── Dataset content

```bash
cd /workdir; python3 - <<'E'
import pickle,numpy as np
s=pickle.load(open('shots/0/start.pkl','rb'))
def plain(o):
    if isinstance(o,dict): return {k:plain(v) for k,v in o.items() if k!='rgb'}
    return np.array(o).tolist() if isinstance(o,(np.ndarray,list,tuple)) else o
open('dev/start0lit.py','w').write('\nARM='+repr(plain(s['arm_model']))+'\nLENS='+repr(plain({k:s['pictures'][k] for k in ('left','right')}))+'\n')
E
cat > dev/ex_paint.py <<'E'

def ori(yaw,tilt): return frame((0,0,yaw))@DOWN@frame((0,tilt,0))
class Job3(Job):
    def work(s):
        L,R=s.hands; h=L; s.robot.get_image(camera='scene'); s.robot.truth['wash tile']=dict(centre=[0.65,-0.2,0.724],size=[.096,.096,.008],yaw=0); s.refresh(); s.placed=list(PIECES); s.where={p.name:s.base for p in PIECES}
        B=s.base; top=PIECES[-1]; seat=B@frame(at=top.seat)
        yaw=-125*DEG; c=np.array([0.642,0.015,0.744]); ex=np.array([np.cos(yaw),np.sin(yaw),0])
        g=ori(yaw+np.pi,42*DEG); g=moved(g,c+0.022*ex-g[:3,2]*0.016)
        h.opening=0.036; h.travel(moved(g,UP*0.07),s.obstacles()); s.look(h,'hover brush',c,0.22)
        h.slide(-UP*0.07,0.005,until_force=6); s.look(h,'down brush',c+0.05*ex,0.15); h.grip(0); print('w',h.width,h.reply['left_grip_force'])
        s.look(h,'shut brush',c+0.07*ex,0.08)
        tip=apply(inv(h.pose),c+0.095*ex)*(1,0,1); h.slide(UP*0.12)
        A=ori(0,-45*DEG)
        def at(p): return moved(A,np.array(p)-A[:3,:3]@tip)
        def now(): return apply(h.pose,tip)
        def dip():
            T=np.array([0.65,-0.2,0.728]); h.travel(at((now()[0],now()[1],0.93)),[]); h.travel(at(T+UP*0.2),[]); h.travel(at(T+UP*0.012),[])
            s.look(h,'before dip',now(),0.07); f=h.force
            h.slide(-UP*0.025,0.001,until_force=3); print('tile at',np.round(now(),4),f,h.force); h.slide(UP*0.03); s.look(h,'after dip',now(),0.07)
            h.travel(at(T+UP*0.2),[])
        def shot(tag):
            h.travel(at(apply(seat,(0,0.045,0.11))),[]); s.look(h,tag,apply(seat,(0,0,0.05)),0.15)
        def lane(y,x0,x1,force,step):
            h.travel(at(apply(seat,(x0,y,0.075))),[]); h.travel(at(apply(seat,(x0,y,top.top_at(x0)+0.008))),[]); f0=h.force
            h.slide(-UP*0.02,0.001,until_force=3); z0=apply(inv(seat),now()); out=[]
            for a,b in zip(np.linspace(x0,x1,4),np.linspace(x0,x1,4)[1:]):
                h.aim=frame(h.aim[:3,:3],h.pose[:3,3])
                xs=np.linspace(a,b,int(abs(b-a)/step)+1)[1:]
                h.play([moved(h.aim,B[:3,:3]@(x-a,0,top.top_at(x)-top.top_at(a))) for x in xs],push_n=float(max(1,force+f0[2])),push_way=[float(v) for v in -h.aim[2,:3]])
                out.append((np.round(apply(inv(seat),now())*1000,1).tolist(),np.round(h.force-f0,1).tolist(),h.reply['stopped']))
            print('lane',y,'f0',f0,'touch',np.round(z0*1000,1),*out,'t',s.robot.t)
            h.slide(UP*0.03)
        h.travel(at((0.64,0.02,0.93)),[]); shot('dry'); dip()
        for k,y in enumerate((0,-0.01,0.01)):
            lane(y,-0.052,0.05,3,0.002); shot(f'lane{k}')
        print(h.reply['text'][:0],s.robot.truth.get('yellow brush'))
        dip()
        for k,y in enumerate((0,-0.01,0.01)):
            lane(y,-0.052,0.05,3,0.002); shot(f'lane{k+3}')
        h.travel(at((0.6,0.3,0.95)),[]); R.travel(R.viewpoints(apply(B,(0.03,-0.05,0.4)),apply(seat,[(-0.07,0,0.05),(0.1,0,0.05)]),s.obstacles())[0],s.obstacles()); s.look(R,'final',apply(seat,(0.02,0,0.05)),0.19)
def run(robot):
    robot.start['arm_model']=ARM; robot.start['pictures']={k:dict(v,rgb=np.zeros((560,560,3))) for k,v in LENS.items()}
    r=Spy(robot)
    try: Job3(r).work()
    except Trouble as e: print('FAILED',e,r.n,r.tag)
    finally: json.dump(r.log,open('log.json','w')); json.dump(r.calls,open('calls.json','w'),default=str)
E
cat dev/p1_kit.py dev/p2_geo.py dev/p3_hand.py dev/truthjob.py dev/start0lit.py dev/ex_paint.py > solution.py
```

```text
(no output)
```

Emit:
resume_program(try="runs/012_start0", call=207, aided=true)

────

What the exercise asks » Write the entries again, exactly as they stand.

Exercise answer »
```bash
cd /workdir; python3 - <<'E'
import pickle,numpy as np
s=pickle.load(open('shots/0/start.pkl','rb'))
def plain(o):
    if isinstance(o,dict): return {k:plain(v) for k,v in o.items() if k!='rgb'}
    return np.array(o).tolist() if isinstance(o,(np.ndarray,list,tuple)) else o
open('dev/start0lit.py','w').write('\nARM='+repr(plain(s['arm_model']))+'\nLENS='+repr(plain({k:s['pictures'][k] for k in ('left','right')}))+'\n')
E
cat > dev/ex_paint.py <<'E'

def ori(yaw,tilt): return frame((0,0,yaw))@DOWN@frame((0,tilt,0))
class Job3(Job):
    def work(s):
        L,R=s.hands; h=L; s.robot.get_image(camera='scene'); s.robot.truth['wash tile']=dict(centre=[0.65,-0.2,0.724],size=[.096,.096,.008],yaw=0); s.refresh(); s.placed=list(PIECES); s.where={p.name:s.base for p in PIECES}
        B=s.base; top=PIECES[-1]; seat=B@frame(at=top.seat)
        yaw=-125*DEG; c=np.array([0.642,0.015,0.744]); ex=np.array([np.cos(yaw),np.sin(yaw),0])
        g=ori(yaw+np.pi,42*DEG); g=moved(g,c+0.022*ex-g[:3,2]*0.016)
        h.opening=0.036; h.travel(moved(g,UP*0.07),s.obstacles()); s.look(h,'hover brush',c,0.22)
        h.slide(-UP*0.07,0.005,until_force=6); s.look(h,'down brush',c+0.05*ex,0.15); h.grip(0); print('w',h.width,h.reply['left_grip_force'])
        s.look(h,'shut brush',c+0.07*ex,0.08)
        tip=apply(inv(h.pose),c+0.095*ex)*(1,0,1); h.slide(UP*0.12)
        A=ori(0,-45*DEG)
        def at(p): return moved(A,np.array(p)-A[:3,:3]@tip)
        def now(): return apply(h.pose,tip)
        def dip():
            T=np.array([0.65,-0.2,0.728]); h.travel(at((now()[0],now()[1],0.93)),[]); h.travel(at(T+UP*0.2),[]); h.travel(at(T+UP*0.012),[])
            s.look(h,'before dip',now(),0.07); f=h.force
            h.slide(-UP*0.025,0.001,until_force=3); print('tile at',np.round(now(),4),f,h.force); h.slide(UP*0.03); s.look(h,'after dip',now(),0.07)
            h.travel(at(T+UP*0.2),[])
        def shot(tag):
            h.travel(at(apply(seat,(0,0.045,0.11))),[]); s.look(h,tag,apply(seat,(0,0,0.05)),0.15)
        def lane(y,x0,x1,force,step):
            h.travel(at(apply(seat,(x0,y,0.075))),[]); h.travel(at(apply(seat,(x0,y,top.top_at(x0)+0.008))),[]); f0=h.force
            h.slide(-UP*0.02,0.001,until_force=3); z0=apply(inv(seat),now()); out=[]
            for a,b in zip(np.linspace(x0,x1,4),np.linspace(x0,x1,4)[1:]):
                h.aim=frame(h.aim[:3,:3],h.pose[:3,3])
                xs=np.linspace(a,b,int(abs(b-a)/step)+1)[1:]
                h.play([moved(h.aim,B[:3,:3]@(x-a,0,top.top_at(x)-top.top_at(a))) for x in xs],push_n=float(max(1,force+f0[2])),push_way=[float(v) for v in -h.aim[2,:3]])
                out.append((np.round(apply(inv(seat),now())*1000,1).tolist(),np.round(h.force-f0,1).tolist(),h.reply['stopped']))
            print('lane',y,'f0',f0,'touch',np.round(z0*1000,1),*out,'t',s.robot.t)
            h.slide(UP*0.03)
        h.travel(at((0.64,0.02,0.93)),[]); shot('dry'); dip()
        for k,y in enumerate((0,-0.01,0.01)):
            lane(y,-0.052,0.05,3,0.002); shot(f'lane{k}')
        print(h.reply['text'][:0],s.robot.truth.get('yellow brush'))
        dip()
        for k,y in enumerate((0,-0.01,0.01)):
            lane(y,-0.052,0.05,3,0.002); shot(f'lane{k+3}')
        h.travel(at((0.6,0.3,0.95)),[]); R.travel(R.viewpoints(apply(B,(0.03,-0.05,0.4)),apply(seat,[(-0.07,0,0.05),(0.1,0,0.05)]),s.obstacles())[0],s.obstacles()); s.look(R,'final',apply(seat,(0.02,0,0.05)),0.19)
def run(robot):
    robot.start['arm_model']=ARM; robot.start['pictures']={k:dict(v,rgb=np.zeros((560,560,3))) for k,v in LENS.items()}
    r=Spy(robot)
    try: Job3(r).work()
    except Trouble as e: print('FAILED',e,r.n,r.tag)
    finally: json.dump(r.log,open('log.json','w')); json.dump(r.calls,open('calls.json','w'),default=str)
E
cat dev/p1_kit.py dev/p2_geo.py dev/p3_hand.py dev/truthjob.py dev/start0lit.py dev/ex_paint.py > solution.py
```

```text
(no output)
```

Emit:
resume_program(try="runs/012_start0", call=207, aided=true)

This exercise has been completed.